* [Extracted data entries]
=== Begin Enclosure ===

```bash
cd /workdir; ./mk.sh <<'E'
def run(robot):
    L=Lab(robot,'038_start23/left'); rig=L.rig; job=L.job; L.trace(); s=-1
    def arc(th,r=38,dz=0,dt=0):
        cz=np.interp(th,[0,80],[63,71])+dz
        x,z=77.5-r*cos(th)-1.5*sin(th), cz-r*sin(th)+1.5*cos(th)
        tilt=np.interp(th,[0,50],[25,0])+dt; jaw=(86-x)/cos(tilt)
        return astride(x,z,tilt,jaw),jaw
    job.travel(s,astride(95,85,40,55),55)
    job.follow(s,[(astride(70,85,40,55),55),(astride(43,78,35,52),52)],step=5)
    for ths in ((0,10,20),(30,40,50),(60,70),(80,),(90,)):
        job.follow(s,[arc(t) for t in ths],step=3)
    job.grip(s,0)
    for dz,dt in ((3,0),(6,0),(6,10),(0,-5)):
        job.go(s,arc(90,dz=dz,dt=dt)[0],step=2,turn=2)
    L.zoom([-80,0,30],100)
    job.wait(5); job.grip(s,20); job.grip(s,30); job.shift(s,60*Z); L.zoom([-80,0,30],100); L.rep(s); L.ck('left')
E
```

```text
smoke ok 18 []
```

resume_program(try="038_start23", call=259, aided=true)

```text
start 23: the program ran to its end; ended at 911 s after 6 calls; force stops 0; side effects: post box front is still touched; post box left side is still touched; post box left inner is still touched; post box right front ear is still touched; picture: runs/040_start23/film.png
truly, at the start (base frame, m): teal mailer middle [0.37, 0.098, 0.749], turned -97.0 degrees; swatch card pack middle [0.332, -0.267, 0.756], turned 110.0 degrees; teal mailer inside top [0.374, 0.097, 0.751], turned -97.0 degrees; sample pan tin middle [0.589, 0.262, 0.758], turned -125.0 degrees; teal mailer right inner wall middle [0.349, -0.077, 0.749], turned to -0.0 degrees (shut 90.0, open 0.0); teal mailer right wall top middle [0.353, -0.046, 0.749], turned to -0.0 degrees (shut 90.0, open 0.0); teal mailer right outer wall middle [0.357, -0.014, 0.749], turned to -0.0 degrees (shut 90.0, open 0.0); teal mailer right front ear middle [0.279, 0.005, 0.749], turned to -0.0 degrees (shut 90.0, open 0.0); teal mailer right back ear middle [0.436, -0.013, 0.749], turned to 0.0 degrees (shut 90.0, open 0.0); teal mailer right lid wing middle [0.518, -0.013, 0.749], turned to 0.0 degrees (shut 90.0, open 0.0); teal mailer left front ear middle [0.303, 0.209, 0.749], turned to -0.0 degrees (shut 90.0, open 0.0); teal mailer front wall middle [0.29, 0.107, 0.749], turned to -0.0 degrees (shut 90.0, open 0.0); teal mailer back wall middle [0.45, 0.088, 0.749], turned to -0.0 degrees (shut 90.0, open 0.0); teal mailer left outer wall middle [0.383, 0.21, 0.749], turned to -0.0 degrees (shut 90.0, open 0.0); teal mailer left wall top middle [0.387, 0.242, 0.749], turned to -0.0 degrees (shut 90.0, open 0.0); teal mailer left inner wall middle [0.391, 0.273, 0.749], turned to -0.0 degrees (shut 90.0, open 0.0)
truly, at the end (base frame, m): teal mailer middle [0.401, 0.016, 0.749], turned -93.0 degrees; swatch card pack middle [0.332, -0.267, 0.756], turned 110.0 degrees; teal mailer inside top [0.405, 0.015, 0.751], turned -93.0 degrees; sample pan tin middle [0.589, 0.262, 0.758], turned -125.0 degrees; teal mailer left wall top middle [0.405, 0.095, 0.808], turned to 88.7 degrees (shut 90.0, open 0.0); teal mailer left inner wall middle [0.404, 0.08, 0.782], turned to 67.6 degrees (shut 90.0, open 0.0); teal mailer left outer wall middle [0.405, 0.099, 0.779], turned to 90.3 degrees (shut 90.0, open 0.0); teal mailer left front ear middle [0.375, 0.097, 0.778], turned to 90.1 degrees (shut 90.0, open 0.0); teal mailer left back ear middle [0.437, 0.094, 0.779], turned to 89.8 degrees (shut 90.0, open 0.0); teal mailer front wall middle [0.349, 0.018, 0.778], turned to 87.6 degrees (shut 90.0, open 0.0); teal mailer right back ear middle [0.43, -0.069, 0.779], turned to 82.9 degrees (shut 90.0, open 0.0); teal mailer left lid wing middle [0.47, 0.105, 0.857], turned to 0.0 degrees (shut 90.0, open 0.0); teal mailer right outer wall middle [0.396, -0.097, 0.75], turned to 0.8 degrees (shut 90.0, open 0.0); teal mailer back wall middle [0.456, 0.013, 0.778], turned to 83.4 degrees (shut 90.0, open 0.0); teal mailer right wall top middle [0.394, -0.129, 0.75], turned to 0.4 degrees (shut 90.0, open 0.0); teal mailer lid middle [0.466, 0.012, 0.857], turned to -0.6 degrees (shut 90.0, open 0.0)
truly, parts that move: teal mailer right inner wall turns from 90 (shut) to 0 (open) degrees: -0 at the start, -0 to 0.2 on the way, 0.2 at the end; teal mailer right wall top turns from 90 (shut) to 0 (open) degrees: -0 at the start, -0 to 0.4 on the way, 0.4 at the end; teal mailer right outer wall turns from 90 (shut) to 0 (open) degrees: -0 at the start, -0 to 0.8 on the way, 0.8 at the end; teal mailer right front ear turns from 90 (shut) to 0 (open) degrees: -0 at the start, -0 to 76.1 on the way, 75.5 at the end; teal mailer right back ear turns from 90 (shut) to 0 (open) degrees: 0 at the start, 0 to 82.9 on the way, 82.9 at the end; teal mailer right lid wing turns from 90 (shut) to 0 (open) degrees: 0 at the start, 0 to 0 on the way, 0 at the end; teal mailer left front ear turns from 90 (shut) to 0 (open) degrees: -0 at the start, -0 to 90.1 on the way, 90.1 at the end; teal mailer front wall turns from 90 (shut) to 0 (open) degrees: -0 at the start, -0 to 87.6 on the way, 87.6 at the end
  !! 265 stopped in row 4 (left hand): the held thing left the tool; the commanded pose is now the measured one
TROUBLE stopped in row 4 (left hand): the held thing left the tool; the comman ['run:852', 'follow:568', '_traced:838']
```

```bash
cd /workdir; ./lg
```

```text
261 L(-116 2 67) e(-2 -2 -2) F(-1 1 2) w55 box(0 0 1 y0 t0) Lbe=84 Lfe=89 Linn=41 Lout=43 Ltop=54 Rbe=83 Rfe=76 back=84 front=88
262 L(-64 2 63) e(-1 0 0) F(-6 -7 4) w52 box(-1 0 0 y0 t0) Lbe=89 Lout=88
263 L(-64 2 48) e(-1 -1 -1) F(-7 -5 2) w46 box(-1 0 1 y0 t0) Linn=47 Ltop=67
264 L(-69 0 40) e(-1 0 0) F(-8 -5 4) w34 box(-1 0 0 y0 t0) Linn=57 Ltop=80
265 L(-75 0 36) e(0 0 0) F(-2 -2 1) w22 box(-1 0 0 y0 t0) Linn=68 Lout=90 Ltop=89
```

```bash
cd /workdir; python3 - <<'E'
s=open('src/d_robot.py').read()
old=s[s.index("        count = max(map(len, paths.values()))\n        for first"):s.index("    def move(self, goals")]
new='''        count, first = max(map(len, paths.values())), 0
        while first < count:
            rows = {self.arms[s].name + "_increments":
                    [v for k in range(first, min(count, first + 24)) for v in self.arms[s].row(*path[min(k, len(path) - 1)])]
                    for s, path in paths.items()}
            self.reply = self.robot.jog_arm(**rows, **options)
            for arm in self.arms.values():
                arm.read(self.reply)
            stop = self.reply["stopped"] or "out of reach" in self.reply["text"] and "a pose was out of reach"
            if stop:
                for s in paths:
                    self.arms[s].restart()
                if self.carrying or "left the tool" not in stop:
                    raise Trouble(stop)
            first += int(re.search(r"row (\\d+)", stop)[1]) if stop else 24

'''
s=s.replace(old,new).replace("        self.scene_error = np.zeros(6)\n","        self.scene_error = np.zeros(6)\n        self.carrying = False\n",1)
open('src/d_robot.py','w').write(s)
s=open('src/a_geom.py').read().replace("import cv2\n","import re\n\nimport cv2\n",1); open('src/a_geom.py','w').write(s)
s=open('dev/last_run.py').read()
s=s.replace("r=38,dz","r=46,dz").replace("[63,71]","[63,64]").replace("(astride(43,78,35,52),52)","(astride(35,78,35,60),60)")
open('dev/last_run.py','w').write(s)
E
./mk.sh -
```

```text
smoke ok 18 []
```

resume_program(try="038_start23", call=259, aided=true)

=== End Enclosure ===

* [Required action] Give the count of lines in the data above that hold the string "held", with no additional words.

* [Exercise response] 2